The structure of Universal Translating Library (UTL) is divided into two parts: analytical part and Program Data Base (PDB). Analytical part is the basis of the library. It contains implementation of analysis and optimization algorithms, abstracted from concrete programming languages and computing platforms. PDB contains drafts for semantic description of evaluated program and resources description of target platform. These two parts are interacted with each other through well-defined interfaces that are named by us interfaces of access to semantic program. These interfaces are declared in analytical part of UTL and defined in PDB.

PDB includes IR that is flexible and well-tuned for various existing and non-existing (e.g. GIMPLE in gcc) target platform. Also it includes methods for saving and restoring of IR. To avoid terminological mess we name IR in analytical part of UTL as Analytical Representation and IR in PDB as Semantic Representation. At the moment we implemented methods of saving/restoring IR on xml-file. This facilitates using and debugging offered technology. We name IR that is saved on file or wherever else as Program Data Base Source (PDBS).

Semantic representation can be built not only on the base of PDBS. If user has his own IR, it can be converted to semantic representation of PDB.

Building Blocks

There are three ways of UTL interaction with user’s translating system.

First one: user IR is represented in a form of PDBS after that semantic and analytical representations are built. After applying UTL analyses and optimizations, semantic representation is transformed back to PDBS, from which user IR is restored.

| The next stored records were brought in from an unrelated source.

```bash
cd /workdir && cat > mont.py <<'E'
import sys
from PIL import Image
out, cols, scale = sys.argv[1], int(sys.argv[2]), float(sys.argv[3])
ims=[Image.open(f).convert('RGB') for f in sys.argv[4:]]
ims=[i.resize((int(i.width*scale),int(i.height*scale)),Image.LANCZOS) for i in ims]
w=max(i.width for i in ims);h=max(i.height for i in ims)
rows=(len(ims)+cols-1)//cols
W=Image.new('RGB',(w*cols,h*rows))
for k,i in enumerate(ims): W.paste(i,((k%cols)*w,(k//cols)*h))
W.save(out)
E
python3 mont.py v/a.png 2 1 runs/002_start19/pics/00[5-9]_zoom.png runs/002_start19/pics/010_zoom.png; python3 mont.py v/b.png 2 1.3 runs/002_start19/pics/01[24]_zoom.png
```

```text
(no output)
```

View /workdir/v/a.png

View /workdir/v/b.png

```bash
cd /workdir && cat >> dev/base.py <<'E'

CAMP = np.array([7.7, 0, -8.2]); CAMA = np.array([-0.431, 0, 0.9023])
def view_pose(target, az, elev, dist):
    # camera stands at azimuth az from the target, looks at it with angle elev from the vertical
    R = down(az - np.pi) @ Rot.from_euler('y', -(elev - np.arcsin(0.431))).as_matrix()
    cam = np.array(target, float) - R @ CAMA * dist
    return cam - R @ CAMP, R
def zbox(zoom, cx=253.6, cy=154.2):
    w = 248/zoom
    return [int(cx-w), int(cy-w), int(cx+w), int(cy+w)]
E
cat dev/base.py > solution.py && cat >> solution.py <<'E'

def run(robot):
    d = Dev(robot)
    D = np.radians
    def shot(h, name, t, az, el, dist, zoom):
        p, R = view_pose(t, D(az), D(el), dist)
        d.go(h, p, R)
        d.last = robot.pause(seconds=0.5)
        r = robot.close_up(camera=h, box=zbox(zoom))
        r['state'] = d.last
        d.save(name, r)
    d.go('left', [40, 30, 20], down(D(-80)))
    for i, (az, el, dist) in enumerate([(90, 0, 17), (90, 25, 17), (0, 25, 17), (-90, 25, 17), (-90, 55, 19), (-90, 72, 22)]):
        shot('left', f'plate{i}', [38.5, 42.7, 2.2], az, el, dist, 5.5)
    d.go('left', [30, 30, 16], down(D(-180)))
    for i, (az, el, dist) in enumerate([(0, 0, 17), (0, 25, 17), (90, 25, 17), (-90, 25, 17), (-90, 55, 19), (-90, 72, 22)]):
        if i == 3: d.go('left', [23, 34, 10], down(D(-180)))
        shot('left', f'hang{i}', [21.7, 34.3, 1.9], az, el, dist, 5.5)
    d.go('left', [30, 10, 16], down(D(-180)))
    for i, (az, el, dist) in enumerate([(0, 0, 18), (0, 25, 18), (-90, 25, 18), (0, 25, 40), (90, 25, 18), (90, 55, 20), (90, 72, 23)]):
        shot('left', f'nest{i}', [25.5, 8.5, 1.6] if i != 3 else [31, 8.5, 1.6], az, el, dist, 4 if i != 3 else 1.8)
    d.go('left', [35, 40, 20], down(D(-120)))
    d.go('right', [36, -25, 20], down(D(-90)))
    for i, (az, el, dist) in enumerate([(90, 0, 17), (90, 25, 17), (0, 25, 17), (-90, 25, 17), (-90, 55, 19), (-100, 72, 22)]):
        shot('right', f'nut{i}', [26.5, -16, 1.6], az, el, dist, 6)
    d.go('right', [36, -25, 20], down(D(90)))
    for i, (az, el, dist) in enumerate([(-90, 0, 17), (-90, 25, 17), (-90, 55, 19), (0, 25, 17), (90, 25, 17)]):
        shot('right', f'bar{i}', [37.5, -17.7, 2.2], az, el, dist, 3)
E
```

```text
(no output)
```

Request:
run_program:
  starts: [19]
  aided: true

Second way: building semantic representation from user IR without using PDBS. After applying UTL analyses and optimizations user IR is built from semantic representation.


And the last way: building of analytical representation immediately from user IR without semantic representation using.


First way allows to totally divide user product from UTL that decides, in particular, license problem. The second and third ways require linking UTL with user system. These ways make the working of final product essentially more effective. The use of second way is more convenient for creating new translating system. The third one is supposed to be used during modernization of existing system that has its own IR.

To incorporate automatic parallelizer implemented by us on the base of UTL into GCC, we chose the first way. This required creating of PBDS that gives, in particular, possibility to work GCC and UTL on different platforms. Besides, it made automatic parallelizer free from GNU Public License that gives possibility to sell it as a commercial product.


Efficiency of UTL working on parallel computing systems.

Specificity of UTL design allows to start a few analysis and/or optimization algorithms simultaneously working on different regions of the compiled program. A “region” means some part of compiled program. Depending on context it can be module, routine, loop, basic block and etc.